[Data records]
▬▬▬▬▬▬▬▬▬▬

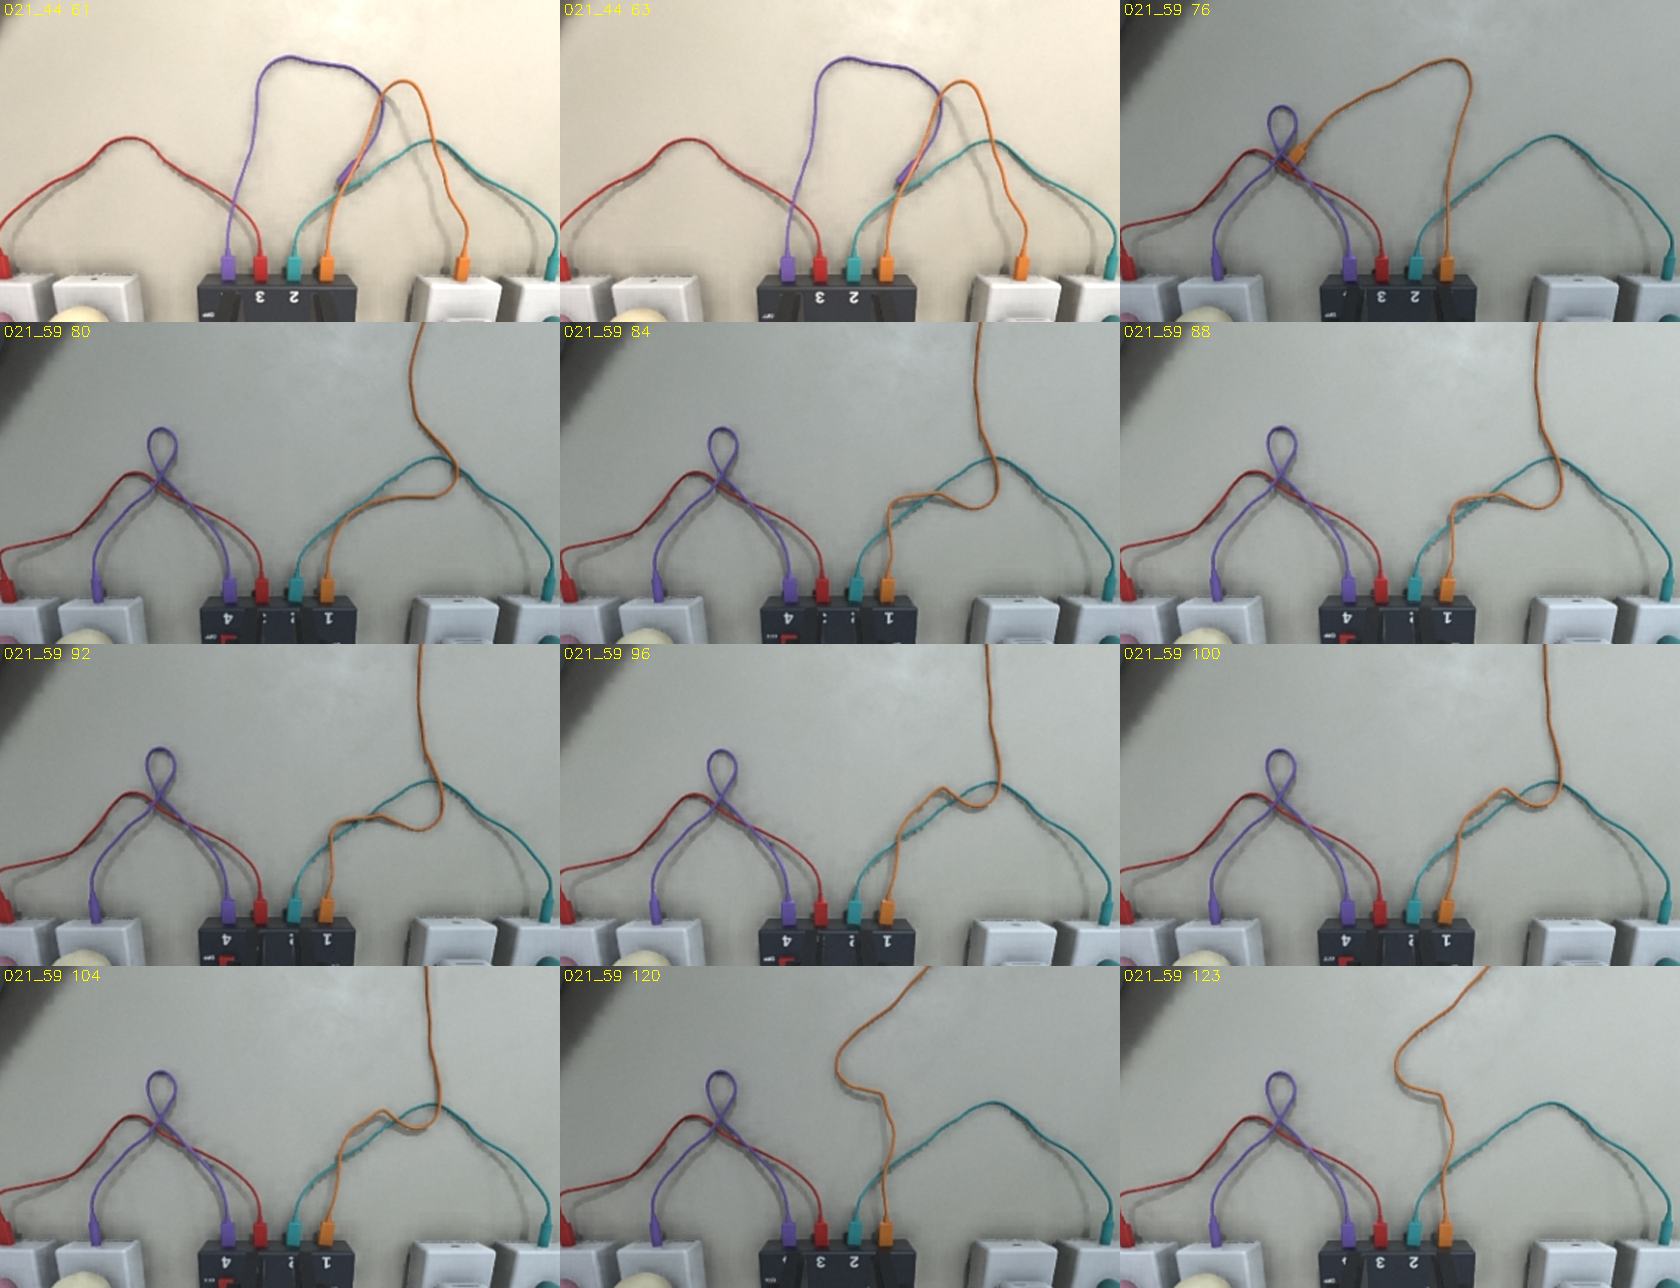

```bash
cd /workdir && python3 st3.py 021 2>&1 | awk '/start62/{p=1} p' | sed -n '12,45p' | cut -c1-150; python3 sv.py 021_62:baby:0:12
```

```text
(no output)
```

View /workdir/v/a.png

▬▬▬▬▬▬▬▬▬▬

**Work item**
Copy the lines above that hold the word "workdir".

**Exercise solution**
cd /workdir && python3 st3.py 021 2>&1 | awk '/start62/{p=1} p' | sed -n '12,45p' | cut -c1-150; python3 sv.py 021_62:baby:0:12
View /workdir/v/a.png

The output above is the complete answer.